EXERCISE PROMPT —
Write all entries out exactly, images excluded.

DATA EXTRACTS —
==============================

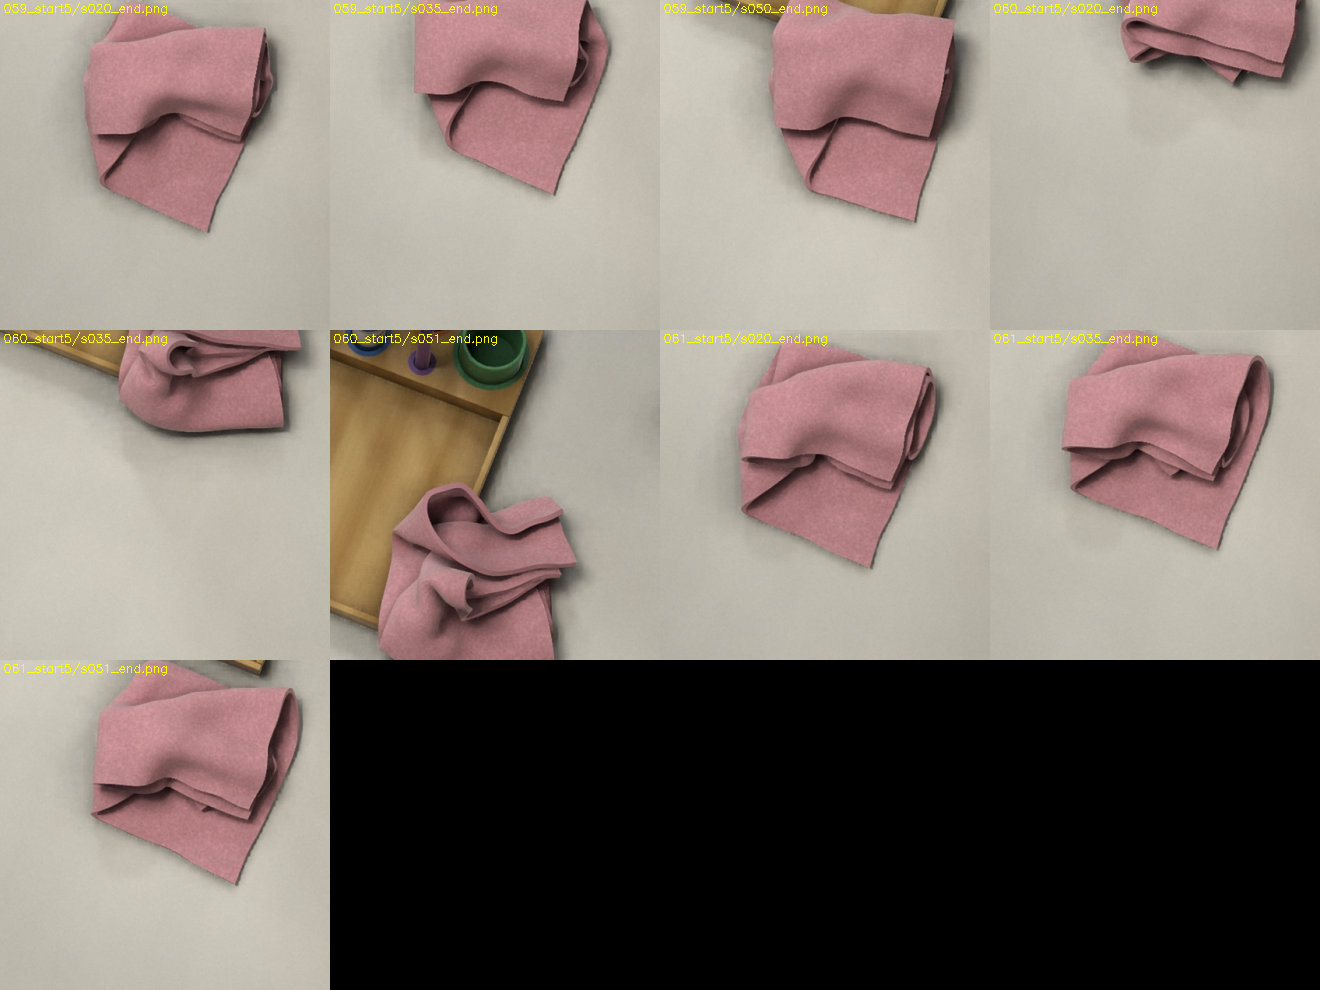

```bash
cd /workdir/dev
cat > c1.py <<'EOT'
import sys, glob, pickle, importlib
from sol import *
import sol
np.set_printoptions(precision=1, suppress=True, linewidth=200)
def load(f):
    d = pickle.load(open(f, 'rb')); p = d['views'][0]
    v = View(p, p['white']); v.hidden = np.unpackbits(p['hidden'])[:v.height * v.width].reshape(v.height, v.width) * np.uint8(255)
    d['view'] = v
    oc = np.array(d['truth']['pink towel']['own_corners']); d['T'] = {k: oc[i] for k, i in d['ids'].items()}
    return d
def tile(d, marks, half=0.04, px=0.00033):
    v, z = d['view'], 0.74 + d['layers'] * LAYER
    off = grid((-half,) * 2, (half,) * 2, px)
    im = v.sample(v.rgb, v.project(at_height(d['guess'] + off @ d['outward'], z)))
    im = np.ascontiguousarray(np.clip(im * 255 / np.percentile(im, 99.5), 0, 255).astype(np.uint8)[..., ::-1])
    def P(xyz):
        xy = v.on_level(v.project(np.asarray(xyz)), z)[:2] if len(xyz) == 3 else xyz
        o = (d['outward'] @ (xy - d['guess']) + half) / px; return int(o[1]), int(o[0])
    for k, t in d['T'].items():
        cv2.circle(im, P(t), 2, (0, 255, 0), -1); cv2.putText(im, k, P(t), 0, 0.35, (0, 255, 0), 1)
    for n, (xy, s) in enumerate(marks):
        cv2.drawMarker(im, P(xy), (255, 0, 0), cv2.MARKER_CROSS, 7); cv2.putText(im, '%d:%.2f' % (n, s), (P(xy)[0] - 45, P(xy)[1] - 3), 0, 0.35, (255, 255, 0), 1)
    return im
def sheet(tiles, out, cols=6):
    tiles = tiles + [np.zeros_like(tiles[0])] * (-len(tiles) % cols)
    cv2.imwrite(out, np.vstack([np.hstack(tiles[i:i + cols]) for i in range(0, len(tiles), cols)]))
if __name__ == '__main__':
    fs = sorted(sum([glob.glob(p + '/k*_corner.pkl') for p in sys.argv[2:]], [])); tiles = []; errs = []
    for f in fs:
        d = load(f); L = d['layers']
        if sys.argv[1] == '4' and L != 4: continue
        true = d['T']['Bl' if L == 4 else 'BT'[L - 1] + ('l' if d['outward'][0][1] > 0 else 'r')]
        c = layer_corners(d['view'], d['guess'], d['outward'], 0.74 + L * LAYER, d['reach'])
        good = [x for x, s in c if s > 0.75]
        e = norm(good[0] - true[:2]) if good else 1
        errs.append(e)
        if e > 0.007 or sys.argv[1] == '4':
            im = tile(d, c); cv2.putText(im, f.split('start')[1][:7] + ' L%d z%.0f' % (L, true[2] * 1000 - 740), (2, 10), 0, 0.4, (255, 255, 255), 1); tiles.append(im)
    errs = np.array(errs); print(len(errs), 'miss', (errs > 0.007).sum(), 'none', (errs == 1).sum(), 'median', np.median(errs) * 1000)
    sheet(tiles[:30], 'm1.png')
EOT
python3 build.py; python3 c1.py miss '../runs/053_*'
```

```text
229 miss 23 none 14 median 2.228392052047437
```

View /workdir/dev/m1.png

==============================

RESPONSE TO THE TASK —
```bash
cd /workdir/dev
cat > c1.py <<'EOT'
import sys, glob, pickle, importlib
from sol import *
import sol
np.set_printoptions(precision=1, suppress=True, linewidth=200)
def load(f):
    d = pickle.load(open(f, 'rb')); p = d['views'][0]
    v = View(p, p['white']); v.hidden = np.unpackbits(p['hidden'])[:v.height * v.width].reshape(v.height, v.width) * np.uint8(255)
    d['view'] = v
    oc = np.array(d['truth']['pink towel']['own_corners']); d['T'] = {k: oc[i] for k, i in d['ids'].items()}
    return d
def tile(d, marks, half=0.04, px=0.00033):
    v, z = d['view'], 0.74 + d['layers'] * LAYER
    off = grid((-half,) * 2, (half,) * 2, px)
    im = v.sample(v.rgb, v.project(at_height(d['guess'] + off @ d['outward'], z)))
    im = np.ascontiguousarray(np.clip(im * 255 / np.percentile(im, 99.5), 0, 255).astype(np.uint8)[..., ::-1])
    def P(xyz):
        xy = v.on_level(v.project(np.asarray(xyz)), z)[:2] if len(xyz) == 3 else xyz
        o = (d['outward'] @ (xy - d['guess']) + half) / px; return int(o[1]), int(o[0])
    for k, t in d['T'].items():
        cv2.circle(im, P(t), 2, (0, 255, 0), -1); cv2.putText(im, k, P(t), 0, 0.35, (0, 255, 0), 1)
    for n, (xy, s) in enumerate(marks):
        cv2.drawMarker(im, P(xy), (255, 0, 0), cv2.MARKER_CROSS, 7); cv2.putText(im, '%d:%.2f' % (n, s), (P(xy)[0] - 45, P(xy)[1] - 3), 0, 0.35, (255, 255, 0), 1)
    return im
def sheet(tiles, out, cols=6):
    tiles = tiles + [np.zeros_like(tiles[0])] * (-len(tiles) % cols)
    cv2.imwrite(out, np.vstack([np.hstack(tiles[i:i + cols]) for i in range(0, len(tiles), cols)]))
if __name__ == '__main__':
    fs = sorted(sum([glob.glob(p + '/k*_corner.pkl') for p in sys.argv[2:]], [])); tiles = []; errs = []
    for f in fs:
        d = load(f); L = d['layers']
        if sys.argv[1] == '4' and L != 4: continue
        true = d['T']['Bl' if L == 4 else 'BT'[L - 1] + ('l' if d['outward'][0][1] > 0 else 'r')]
        c = layer_corners(d['view'], d['guess'], d['outward'], 0.74 + L * LAYER, d['reach'])
        good = [x for x, s in c if s > 0.75]
        e = norm(good[0] - true[:2]) if good else 1
        errs.append(e)
        if e > 0.007 or sys.argv[1] == '4':
            im = tile(d, c); cv2.putText(im, f.split('start')[1][:7] + ' L%d z%.0f' % (L, true[2] * 1000 - 740), (2, 10), 0, 0.4, (255, 255, 255), 1); tiles.append(im)
    errs = np.array(errs); print(len(errs), 'miss', (errs > 0.007).sum(), 'none', (errs == 1).sum(), 'median', np.median(errs) * 1000)
    sheet(tiles[:30], 'm1.png')
EOT
python3 build.py; python3 c1.py miss '../runs/053_*'
```

```text
229 miss 23 none 14 median 2.228392052047437
```

View /workdir/dev/m1.png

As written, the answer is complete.